I’m gonna break the cycle
I’m gonna shake up the system
I’m gonna destroy my ego
I’m gonna close my body now (not sure what that means)
I think I’ll find another way
There’s so much more to know
I guess I’ll die another day
It’s not my time to go
For every sin, I’ll have to pay
I’ve time to work, I’ve time to play
I think I’ll find another way
It’s not my time to go
For those of you who don’t know my story, read the archives, for the rest of you – could there be a better song? It’s my first competition since breaking my back. I’m so grateful for the rebellious attitude and determination I was blessed with! Thank you God, Thank you God, Thank you God!
Love, gratitude and blessings Susan
Filed under: bodybuilding
April 22, 2007, I competed in the Emerald Cup Bodybuilding championship. It’s been 3 years. Shortly after the Emerald Cup in 2004, I discovered that the cancer I knew I had, was quickly spreading throughout my body. It’s been 3 years of riding the biggest roller coaster of my life. In January of this year, I decided I would continue my treatments, but find something bigger to focus on. Cancer or not, it’s time to live again. I started my pre-contest diet and increased my cardio. February was a rough pre-contest month, but awesome otherwise. I spent the first week in Mexico, sunbathing on the roof every afternoon when my treatments were done. I continued to eat what I needed, both for nourishing my body and competing. Then after an awesome week home with people (and dog) I love, I was off with a friend for the “Ocean of Gratitude” cruise. She paid for everything. Wow!!! What a blessing! I’m sure the food wasn’t organic, but I decided I would eat what I needed and know it would be okay. I had my ozone generator to purify the water, and myself if I needed it (but that’s a different story!) We had workshops every day with spiritual leaders, coaches, and Dr. Emoto who wrote “The Hidden Messages in Water”. I’ve never heard anyone describe the ocean as I saw it. Again, that’s another story, but absolutely amazing how much water is out there. Looking on a globe or map is nothing like being on the open sea, moving for hours, seeing no land, then seeing a bird fly by. So, back to the competition. There was a weight room, a track, and a sauna on board, so I was able to keep up with my goal.

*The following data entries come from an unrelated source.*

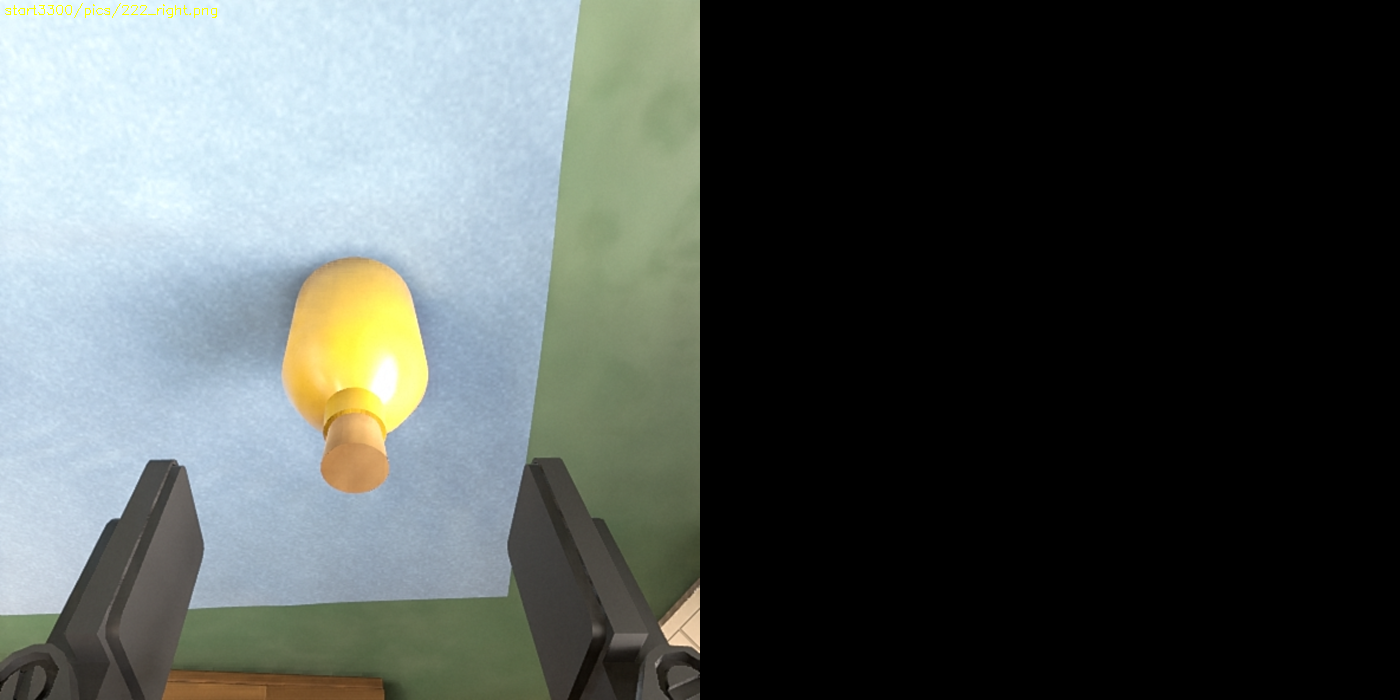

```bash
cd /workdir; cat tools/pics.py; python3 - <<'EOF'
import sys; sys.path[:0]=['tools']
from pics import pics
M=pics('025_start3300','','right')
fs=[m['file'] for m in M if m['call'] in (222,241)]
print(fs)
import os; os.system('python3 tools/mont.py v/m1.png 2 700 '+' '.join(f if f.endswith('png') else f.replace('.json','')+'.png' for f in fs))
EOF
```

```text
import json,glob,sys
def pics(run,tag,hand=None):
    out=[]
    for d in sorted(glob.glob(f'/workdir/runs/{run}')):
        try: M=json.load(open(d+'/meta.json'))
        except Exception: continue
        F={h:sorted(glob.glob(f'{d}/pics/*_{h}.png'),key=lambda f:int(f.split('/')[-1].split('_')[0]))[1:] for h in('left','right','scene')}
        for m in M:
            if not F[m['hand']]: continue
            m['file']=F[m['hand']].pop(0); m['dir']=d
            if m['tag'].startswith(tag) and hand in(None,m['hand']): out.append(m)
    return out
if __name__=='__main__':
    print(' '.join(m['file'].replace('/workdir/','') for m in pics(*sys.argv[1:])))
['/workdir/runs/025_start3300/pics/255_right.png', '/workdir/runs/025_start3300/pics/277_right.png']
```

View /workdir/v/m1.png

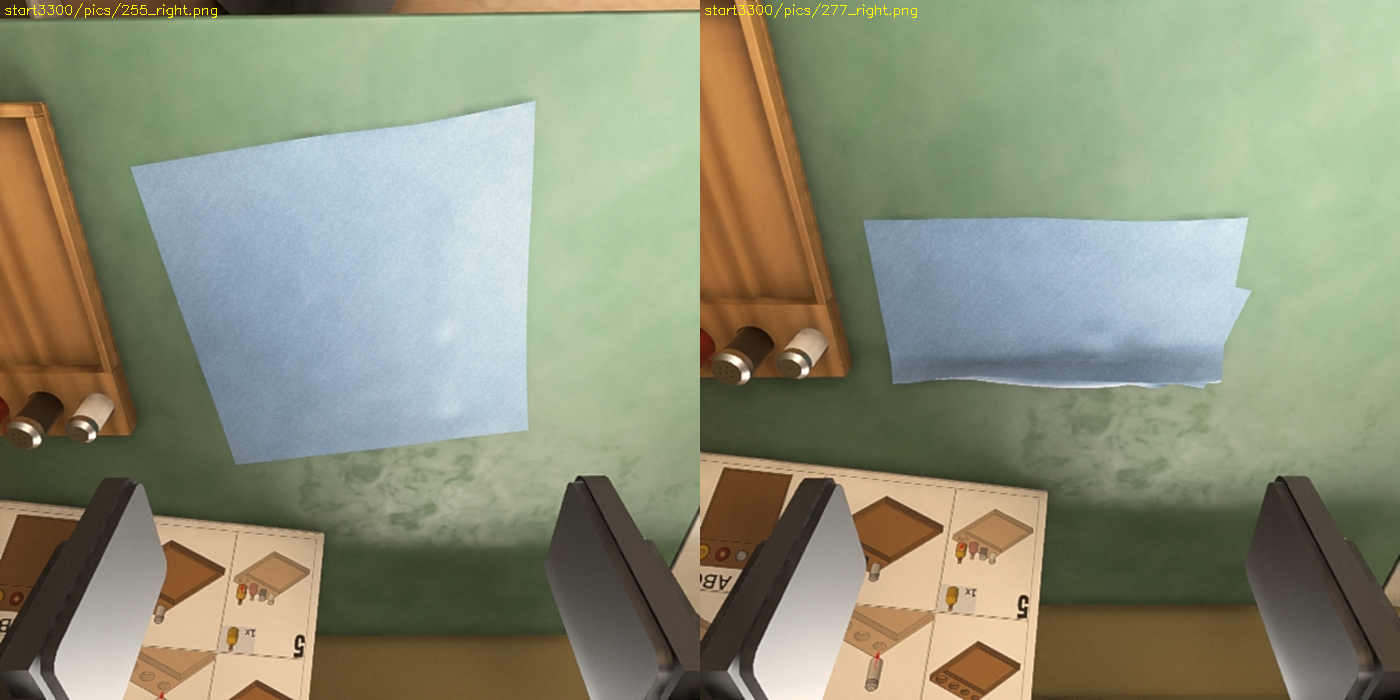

There are lots of ways to get ready for a competition, and when you find something that works, you usually stick with it. This time would be different. I didn’t do cardio with the intensity I’ve used in the past, I’ve used “fat burners” that now would interfere with the treatments I’m doing to be healthy, and diuretics were out of the question. You never know who else is going to show up, or what they are willing to do to prepare. My main focus was – getting on stage again, looking great and feeling great too. I was probably the healthiest person in the auditorium, even with a hole in my leg. Regardless of thinking I would be okay with whatever the outcome, I was bummed out not making the top 5. I know now, with all of my being, that the accomplishments I’ve made are worlds above the satisfaction of another trophy. Would I have figured that out if I had come home with a trophy? I hope you find the blessings in your “disappointments”.